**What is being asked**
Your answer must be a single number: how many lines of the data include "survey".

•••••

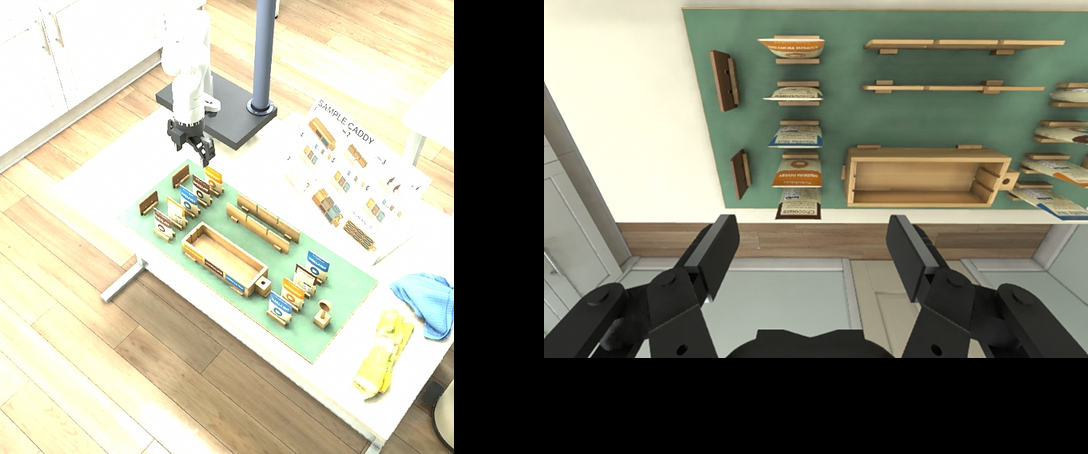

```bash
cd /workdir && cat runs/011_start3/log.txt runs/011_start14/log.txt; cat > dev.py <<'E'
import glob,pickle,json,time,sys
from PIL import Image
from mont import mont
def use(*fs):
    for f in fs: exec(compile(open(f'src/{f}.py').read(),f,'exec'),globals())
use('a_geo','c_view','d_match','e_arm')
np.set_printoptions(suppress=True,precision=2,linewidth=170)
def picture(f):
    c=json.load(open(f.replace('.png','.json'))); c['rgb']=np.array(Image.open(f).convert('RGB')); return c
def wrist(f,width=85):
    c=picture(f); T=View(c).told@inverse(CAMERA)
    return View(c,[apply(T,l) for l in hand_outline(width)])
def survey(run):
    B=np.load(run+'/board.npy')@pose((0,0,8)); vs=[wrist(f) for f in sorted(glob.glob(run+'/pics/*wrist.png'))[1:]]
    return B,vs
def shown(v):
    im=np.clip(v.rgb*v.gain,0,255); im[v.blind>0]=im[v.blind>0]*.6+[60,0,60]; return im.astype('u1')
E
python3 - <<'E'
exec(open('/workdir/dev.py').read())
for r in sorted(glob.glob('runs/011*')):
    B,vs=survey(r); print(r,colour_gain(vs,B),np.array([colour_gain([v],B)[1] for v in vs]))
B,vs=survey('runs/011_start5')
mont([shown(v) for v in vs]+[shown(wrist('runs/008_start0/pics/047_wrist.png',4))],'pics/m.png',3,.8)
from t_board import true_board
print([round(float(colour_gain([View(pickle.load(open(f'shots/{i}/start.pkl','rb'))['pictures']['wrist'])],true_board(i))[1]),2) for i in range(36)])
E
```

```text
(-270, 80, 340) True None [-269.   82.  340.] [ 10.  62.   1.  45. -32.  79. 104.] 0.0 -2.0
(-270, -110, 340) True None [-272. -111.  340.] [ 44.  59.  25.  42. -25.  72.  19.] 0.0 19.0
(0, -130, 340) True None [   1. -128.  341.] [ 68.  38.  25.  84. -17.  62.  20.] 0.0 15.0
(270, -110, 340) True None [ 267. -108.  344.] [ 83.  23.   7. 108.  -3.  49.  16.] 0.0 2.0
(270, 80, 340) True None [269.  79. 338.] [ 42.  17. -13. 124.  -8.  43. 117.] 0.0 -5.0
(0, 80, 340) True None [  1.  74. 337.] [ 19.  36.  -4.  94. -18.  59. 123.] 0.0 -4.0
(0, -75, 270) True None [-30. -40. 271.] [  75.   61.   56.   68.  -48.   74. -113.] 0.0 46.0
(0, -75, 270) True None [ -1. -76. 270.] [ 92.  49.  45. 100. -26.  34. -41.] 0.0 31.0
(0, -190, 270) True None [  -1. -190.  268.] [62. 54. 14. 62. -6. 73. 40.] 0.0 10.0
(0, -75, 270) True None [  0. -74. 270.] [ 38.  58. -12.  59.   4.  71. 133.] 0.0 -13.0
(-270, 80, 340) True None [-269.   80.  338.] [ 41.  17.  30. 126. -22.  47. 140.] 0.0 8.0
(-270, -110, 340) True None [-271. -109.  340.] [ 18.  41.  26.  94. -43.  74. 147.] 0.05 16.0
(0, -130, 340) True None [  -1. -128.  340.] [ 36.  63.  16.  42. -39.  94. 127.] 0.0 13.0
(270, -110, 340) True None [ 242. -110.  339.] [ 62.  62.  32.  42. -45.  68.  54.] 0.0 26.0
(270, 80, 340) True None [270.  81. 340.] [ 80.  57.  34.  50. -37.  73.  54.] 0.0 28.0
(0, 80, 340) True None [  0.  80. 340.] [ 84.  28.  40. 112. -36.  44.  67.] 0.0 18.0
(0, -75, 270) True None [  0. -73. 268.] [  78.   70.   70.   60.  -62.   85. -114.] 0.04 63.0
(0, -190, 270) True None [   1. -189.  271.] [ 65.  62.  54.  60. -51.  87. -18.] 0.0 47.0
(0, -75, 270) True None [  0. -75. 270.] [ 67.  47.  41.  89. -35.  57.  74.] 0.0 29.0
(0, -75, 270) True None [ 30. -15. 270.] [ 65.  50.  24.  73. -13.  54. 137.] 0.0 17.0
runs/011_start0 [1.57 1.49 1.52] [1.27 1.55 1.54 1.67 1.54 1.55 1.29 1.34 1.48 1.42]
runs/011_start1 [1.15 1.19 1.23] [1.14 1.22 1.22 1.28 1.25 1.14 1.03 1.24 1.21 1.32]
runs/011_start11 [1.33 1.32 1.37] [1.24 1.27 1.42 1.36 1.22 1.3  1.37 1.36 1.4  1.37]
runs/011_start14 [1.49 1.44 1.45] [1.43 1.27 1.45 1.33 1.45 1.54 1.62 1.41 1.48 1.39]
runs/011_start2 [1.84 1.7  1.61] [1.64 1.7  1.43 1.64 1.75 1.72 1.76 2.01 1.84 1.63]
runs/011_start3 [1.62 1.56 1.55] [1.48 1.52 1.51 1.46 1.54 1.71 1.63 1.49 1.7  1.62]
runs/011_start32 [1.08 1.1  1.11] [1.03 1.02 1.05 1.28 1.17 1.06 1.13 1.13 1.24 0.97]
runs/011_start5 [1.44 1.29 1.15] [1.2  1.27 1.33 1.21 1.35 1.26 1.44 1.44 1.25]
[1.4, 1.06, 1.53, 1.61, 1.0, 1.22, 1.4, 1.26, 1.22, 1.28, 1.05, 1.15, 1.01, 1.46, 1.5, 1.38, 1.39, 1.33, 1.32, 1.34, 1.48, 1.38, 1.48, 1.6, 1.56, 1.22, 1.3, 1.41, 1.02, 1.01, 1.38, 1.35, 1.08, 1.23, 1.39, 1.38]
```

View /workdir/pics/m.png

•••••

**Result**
3